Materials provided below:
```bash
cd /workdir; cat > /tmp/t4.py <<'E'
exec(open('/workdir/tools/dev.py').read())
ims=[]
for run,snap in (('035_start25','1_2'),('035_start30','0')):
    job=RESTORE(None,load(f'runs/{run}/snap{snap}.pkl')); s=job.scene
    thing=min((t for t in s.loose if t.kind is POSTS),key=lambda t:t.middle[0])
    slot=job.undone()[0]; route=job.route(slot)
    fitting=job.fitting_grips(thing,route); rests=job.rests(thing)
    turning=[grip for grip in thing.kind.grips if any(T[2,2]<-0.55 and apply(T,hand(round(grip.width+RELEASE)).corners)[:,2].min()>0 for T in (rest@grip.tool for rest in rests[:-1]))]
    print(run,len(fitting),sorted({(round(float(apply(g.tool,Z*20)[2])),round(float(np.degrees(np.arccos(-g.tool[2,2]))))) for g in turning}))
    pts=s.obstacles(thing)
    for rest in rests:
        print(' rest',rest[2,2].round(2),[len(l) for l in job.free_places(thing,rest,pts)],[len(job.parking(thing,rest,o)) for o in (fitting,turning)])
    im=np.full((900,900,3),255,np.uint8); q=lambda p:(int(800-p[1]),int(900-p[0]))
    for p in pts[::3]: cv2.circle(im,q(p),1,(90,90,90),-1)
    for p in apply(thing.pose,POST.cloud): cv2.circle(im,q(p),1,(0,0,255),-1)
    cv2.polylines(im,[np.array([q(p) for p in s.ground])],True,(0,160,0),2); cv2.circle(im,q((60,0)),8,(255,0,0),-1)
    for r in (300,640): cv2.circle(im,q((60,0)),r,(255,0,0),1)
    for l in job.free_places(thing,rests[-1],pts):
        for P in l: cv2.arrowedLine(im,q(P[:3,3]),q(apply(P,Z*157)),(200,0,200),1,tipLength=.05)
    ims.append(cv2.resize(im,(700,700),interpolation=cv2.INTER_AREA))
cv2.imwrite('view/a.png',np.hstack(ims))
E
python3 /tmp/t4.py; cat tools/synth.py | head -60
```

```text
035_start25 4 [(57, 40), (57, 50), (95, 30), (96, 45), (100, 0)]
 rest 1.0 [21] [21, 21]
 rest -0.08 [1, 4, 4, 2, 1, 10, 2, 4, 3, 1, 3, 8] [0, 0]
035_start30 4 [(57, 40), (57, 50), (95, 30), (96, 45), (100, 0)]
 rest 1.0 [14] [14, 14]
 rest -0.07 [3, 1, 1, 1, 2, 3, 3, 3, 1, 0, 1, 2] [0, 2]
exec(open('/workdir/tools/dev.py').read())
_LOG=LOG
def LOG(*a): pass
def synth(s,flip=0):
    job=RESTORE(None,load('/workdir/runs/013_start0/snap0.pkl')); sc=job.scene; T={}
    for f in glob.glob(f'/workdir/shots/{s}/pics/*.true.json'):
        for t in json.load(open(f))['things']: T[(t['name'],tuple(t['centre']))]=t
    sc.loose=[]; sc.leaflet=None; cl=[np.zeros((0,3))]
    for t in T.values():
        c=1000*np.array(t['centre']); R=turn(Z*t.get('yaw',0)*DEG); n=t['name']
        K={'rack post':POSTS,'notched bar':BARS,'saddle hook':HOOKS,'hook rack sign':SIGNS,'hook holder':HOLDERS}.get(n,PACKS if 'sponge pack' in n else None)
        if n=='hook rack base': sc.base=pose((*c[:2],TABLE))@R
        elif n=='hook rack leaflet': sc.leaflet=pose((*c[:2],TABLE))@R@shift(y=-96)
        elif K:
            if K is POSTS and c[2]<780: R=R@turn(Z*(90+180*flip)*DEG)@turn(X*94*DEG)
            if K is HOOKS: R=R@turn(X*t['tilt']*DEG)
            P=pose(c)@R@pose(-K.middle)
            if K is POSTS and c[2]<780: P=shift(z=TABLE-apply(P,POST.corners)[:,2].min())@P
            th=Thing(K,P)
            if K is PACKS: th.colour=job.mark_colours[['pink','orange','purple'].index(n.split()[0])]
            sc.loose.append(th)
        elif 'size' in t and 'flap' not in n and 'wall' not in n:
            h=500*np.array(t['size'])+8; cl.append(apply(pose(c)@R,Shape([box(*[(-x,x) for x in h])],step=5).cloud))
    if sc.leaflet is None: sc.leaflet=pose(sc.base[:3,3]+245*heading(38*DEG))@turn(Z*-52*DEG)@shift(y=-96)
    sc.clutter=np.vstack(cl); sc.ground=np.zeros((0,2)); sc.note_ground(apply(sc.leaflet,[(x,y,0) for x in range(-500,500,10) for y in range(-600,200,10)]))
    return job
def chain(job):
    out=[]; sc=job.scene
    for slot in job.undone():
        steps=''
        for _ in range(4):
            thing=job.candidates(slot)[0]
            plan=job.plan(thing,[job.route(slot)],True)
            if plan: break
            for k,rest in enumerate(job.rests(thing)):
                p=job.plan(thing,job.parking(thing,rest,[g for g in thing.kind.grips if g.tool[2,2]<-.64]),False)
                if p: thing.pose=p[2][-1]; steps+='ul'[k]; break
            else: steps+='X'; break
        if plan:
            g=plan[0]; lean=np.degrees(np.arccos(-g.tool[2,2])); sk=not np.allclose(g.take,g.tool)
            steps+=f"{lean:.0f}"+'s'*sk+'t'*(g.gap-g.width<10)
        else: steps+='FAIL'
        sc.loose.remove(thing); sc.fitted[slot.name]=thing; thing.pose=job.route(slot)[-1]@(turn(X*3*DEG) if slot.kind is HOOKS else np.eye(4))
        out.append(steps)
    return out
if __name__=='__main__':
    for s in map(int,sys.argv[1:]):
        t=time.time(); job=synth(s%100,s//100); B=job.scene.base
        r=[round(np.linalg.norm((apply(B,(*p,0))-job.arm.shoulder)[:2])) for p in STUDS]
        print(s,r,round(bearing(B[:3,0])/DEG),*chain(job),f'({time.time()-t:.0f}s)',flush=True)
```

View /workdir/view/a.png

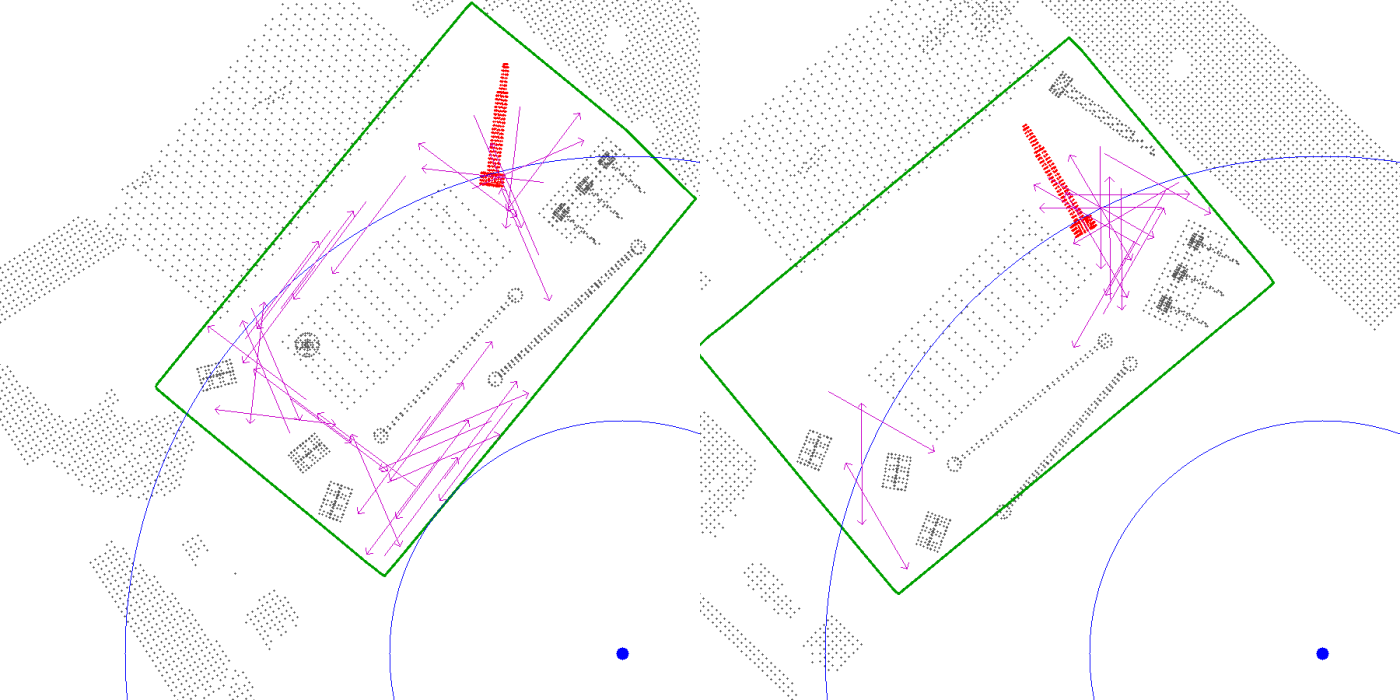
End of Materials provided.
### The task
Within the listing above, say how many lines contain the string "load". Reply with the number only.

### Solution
3